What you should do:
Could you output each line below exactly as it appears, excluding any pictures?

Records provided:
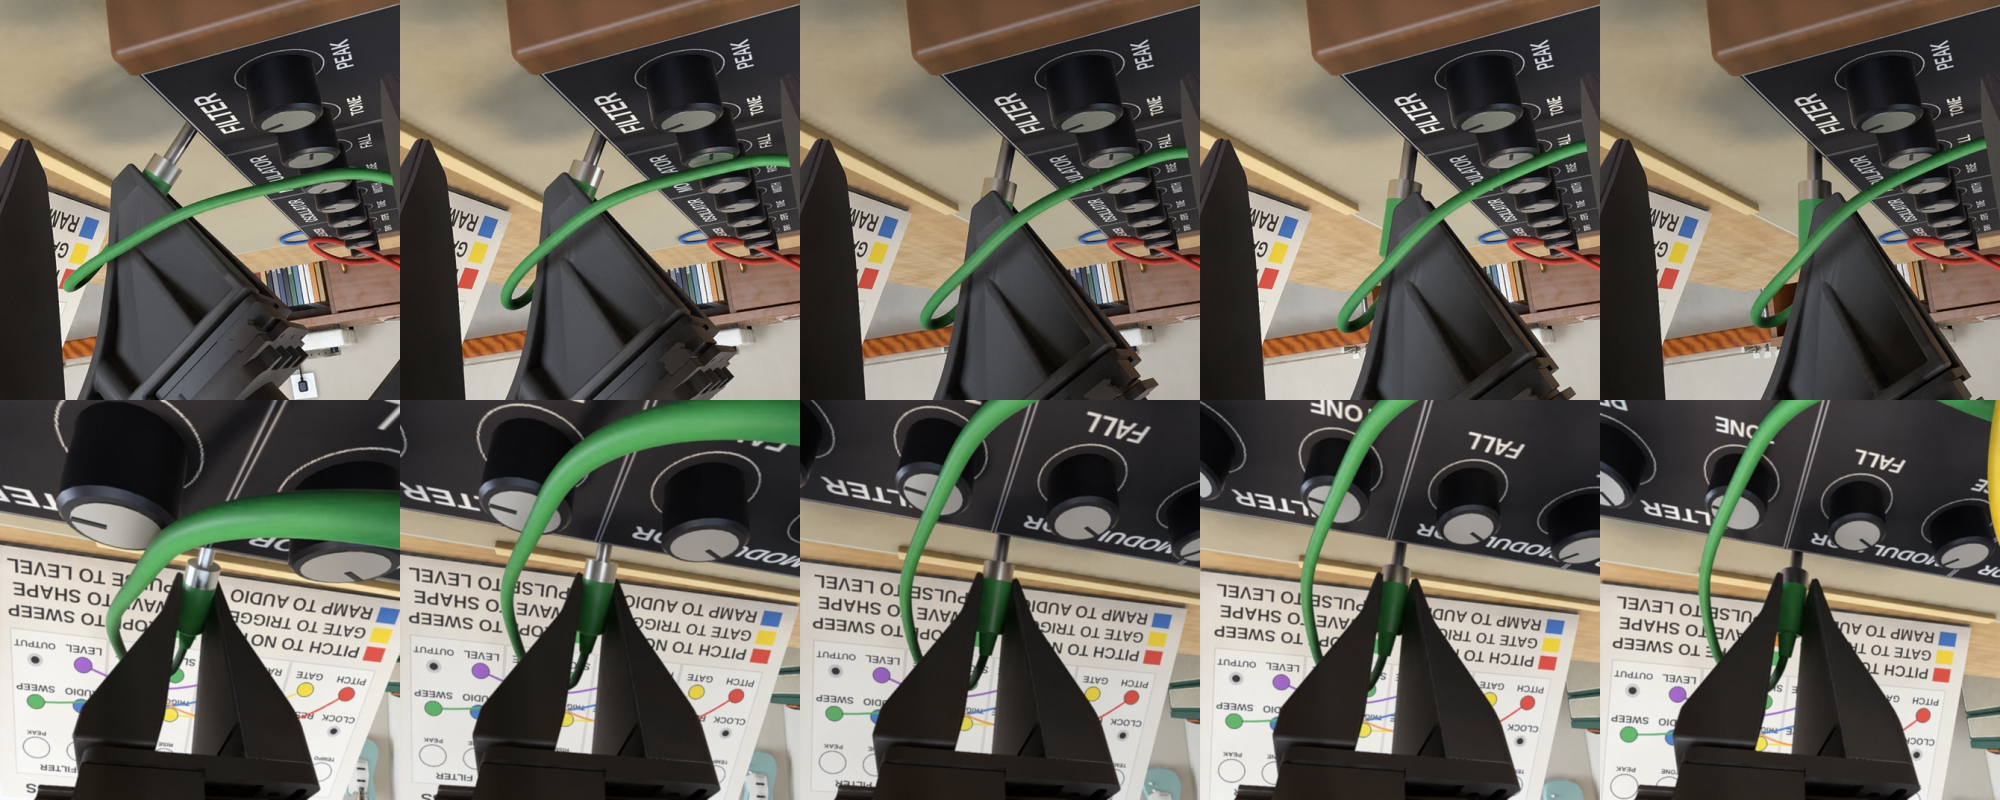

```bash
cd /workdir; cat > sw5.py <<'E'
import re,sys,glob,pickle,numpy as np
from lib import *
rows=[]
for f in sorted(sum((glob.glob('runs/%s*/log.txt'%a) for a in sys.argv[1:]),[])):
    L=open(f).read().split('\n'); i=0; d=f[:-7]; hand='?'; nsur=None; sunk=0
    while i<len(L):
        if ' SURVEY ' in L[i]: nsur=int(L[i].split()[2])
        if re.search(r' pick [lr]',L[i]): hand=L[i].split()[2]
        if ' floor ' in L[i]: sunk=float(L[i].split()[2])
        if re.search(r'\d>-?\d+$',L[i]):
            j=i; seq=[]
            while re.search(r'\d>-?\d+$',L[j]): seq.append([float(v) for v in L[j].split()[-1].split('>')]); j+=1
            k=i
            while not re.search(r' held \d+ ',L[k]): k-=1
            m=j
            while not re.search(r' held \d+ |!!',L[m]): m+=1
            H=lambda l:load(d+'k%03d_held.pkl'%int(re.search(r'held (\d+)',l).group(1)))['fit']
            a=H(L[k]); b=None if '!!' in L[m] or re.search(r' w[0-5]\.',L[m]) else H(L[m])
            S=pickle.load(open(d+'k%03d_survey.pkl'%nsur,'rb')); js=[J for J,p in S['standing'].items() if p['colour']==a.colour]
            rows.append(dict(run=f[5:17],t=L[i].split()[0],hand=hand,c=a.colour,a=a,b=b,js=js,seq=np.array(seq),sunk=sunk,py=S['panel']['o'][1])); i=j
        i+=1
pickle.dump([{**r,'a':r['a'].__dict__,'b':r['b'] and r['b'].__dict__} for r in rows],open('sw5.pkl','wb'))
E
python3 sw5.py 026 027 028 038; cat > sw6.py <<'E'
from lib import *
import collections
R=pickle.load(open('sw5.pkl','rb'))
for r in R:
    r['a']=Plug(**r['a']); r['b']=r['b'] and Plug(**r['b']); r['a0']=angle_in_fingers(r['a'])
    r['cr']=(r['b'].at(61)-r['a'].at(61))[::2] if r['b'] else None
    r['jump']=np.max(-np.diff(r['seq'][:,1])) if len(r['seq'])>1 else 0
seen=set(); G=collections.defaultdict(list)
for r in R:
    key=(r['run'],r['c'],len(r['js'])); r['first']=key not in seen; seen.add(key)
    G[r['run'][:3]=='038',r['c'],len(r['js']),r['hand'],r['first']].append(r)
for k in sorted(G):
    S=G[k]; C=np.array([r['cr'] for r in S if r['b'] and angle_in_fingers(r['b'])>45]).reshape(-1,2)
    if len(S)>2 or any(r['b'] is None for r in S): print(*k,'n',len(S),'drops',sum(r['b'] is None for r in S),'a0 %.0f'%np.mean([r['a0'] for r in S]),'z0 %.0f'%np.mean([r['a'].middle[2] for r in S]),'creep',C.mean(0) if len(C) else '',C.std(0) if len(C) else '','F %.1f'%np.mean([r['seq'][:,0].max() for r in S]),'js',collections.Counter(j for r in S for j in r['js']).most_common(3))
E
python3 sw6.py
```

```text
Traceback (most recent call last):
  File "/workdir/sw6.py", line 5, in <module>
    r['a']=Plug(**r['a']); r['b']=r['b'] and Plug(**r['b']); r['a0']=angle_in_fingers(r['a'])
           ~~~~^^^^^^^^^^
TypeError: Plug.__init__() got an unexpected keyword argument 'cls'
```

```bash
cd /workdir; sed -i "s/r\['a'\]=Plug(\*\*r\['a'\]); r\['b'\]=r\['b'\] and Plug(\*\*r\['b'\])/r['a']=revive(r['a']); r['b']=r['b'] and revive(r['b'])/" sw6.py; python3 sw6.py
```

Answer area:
```bash
cd /workdir; cat > sw5.py <<'E'
import re,sys,glob,pickle,numpy as np
from lib import *
rows=[]
for f in sorted(sum((glob.glob('runs/%s*/log.txt'%a) for a in sys.argv[1:]),[])):
    L=open(f).read().split('\n'); i=0; d=f[:-7]; hand='?'; nsur=None; sunk=0
    while i<len(L):
        if ' SURVEY ' in L[i]: nsur=int(L[i].split()[2])
        if re.search(r' pick [lr]',L[i]): hand=L[i].split()[2]
        if ' floor ' in L[i]: sunk=float(L[i].split()[2])
        if re.search(r'\d>-?\d+$',L[i]):
            j=i; seq=[]
            while re.search(r'\d>-?\d+$',L[j]): seq.append([float(v) for v in L[j].split()[-1].split('>')]); j+=1
            k=i
            while not re.search(r' held \d+ ',L[k]): k-=1
            m=j
            while not re.search(r' held \d+ |!!',L[m]): m+=1
            H=lambda l:load(d+'k%03d_held.pkl'%int(re.search(r'held (\d+)',l).group(1)))['fit']
            a=H(L[k]); b=None if '!!' in L[m] or re.search(r' w[0-5]\.',L[m]) else H(L[m])
            S=pickle.load(open(d+'k%03d_survey.pkl'%nsur,'rb')); js=[J for J,p in S['standing'].items() if p['colour']==a.colour]
            rows.append(dict(run=f[5:17],t=L[i].split()[0],hand=hand,c=a.colour,a=a,b=b,js=js,seq=np.array(seq),sunk=sunk,py=S['panel']['o'][1])); i=j
        i+=1
pickle.dump([{**r,'a':r['a'].__dict__,'b':r['b'] and r['b'].__dict__} for r in rows],open('sw5.pkl','wb'))
E
python3 sw5.py 026 027 028 038; cat > sw6.py <<'E'
from lib import *
import collections
R=pickle.load(open('sw5.pkl','rb'))
for r in R:
    r['a']=Plug(**r['a']); r['b']=r['b'] and Plug(**r['b']); r['a0']=angle_in_fingers(r['a'])
    r['cr']=(r['b'].at(61)-r['a'].at(61))[::2] if r['b'] else None
    r['jump']=np.max(-np.diff(r['seq'][:,1])) if len(r['seq'])>1 else 0
seen=set(); G=collections.defaultdict(list)
for r in R:
    key=(r['run'],r['c'],len(r['js'])); r['first']=key not in seen; seen.add(key)
    G[r['run'][:3]=='038',r['c'],len(r['js']),r['hand'],r['first']].append(r)
for k in sorted(G):
    S=G[k]; C=np.array([r['cr'] for r in S if r['b'] and angle_in_fingers(r['b'])>45]).reshape(-1,2)
    if len(S)>2 or any(r['b'] is None for r in S): print(*k,'n',len(S),'drops',sum(r['b'] is None for r in S),'a0 %.0f'%np.mean([r['a0'] for r in S]),'z0 %.0f'%np.mean([r['a'].middle[2] for r in S]),'creep',C.mean(0) if len(C) else '',C.std(0) if len(C) else '','F %.1f'%np.mean([r['seq'][:,0].max() for r in S]),'js',collections.Counter(j for r in S for j in r['js']).most_common(3))
E
python3 sw6.py
```

```text
Traceback (most recent call last):
  File "/workdir/sw6.py", line 5, in <module>
    r['a']=Plug(**r['a']); r['b']=r['b'] and Plug(**r['b']); r['a0']=angle_in_fingers(r['a'])
           ~~~~^^^^^^^^^^
TypeError: Plug.__init__() got an unexpected keyword argument 'cls'
```

```bash
cd /workdir; sed -i "s/r\['a'\]=Plug(\*\*r\['a'\]); r\['b'\]=r\['b'\] and Plug(\*\*r\['b'\])/r['a']=revive(r['a']); r['b']=r['b'] and revive(r['b'])/" sw6.py; python3 sw6.py
```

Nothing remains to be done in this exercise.